Me despierto el Lunes de Pascua con la noticia de que nuestro querido Papa Francisco acaba de fallecer. No puedo negarles que me dio tristeza. Tristeza por su partida y tristeza por el vacío que deja en la Iglesia. Pero también siento una gran alegría porque, como me dijo un amigo, la gente grande se va en fechas importantes… y no hay mayor celebración en la Iglesia que Pascua. Hoy Francisco no sólo es el Papa, sino también es un testigo presencial de la Resurrección.
Acompáñenme a rezar una humilde oración por su eterno descanzo.
Al paraíso te lleven los ángeles en volandas,
porque tuviste alas de paz.
A tu llegada te reciban los mártires,
porque fuiste testigo del reinado de Dios.
Que te introduzcan en la ciudad santa de Jerusalén,
después de haber peregrinado por este mundo.

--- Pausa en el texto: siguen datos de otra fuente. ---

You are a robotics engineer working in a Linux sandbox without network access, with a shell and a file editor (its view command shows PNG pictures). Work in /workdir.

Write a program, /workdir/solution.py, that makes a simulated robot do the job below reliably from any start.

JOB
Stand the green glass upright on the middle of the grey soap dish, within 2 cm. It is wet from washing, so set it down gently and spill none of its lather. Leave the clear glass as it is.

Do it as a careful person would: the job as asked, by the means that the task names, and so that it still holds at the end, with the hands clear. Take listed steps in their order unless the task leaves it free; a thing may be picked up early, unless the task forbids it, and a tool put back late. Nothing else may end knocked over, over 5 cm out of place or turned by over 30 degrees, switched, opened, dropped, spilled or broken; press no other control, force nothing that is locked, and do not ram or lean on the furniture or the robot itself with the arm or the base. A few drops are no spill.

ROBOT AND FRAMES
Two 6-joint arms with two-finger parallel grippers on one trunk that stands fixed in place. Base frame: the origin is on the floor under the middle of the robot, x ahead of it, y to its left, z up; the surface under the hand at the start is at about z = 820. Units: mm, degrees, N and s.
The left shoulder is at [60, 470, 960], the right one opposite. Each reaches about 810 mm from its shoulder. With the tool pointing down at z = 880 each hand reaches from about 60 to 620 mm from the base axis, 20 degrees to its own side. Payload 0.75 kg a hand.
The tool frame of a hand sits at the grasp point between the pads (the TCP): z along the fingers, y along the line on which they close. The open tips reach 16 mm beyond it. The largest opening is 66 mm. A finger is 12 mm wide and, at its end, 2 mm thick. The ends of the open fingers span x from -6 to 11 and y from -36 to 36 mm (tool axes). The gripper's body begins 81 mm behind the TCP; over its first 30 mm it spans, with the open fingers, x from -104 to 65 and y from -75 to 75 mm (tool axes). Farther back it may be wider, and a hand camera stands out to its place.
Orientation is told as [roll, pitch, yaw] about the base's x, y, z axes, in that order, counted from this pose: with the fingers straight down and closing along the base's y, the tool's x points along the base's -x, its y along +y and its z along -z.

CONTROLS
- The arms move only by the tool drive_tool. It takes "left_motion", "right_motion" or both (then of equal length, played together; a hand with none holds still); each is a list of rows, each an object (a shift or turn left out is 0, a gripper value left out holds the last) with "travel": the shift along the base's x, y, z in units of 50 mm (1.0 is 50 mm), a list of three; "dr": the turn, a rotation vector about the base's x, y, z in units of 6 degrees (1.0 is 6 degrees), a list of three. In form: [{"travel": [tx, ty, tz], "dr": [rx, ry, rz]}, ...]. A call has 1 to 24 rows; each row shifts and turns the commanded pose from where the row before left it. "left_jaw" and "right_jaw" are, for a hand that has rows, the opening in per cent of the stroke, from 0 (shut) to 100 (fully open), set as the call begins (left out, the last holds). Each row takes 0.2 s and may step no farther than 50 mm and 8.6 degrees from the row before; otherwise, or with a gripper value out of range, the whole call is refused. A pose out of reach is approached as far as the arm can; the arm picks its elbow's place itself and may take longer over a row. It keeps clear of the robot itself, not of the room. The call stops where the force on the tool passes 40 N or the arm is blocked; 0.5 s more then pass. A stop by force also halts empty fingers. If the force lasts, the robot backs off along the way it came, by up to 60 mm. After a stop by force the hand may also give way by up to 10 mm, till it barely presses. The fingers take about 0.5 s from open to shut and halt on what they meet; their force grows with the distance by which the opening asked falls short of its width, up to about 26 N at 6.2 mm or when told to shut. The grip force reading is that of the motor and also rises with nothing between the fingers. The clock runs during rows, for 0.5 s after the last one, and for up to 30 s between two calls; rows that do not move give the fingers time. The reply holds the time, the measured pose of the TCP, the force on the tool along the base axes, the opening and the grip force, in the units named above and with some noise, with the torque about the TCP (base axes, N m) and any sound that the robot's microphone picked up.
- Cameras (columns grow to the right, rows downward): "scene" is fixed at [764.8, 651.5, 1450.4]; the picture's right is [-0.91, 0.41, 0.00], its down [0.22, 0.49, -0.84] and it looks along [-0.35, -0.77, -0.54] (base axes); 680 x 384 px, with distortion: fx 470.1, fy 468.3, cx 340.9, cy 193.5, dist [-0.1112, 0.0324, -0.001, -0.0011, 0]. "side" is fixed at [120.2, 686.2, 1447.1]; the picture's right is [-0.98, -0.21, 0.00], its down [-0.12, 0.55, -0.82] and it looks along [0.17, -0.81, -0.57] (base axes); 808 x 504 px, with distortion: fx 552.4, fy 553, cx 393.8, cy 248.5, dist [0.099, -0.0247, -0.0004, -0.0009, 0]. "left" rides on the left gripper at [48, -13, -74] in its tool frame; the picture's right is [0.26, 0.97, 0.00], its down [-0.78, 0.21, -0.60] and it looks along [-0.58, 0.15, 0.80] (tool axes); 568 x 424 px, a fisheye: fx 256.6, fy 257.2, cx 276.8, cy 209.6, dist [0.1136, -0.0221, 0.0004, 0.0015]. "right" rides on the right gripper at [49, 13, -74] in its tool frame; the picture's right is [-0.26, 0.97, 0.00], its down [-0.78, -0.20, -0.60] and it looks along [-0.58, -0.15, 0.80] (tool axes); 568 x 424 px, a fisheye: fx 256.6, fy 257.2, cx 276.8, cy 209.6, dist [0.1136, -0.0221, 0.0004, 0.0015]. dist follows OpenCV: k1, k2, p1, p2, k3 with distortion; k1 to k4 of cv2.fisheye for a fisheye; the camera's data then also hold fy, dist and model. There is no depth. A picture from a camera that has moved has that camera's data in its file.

El coro de los ángeles salga a tu encuentro
y te reciba en son de triunfo,
para que junto con los Lázaros, pobres en esta tierra,
tengas descanso eterno en el reino definitivo de los cielos.
Amén.
Padrenuestro, Avemaría, Gloria
Agradezcamos al Espíritu Santo por habernos dado a Papa Francisco y por mostrarnos, a través suyo, el rostro misericordioso de la Iglesia. También pidamos al Espíritu Santo que nos regale otro Papa “con olor a oveja” que pueda seguir guiando la Barca de Pedro y siendo testigo del Amor de Dios en este tiempo. DLB!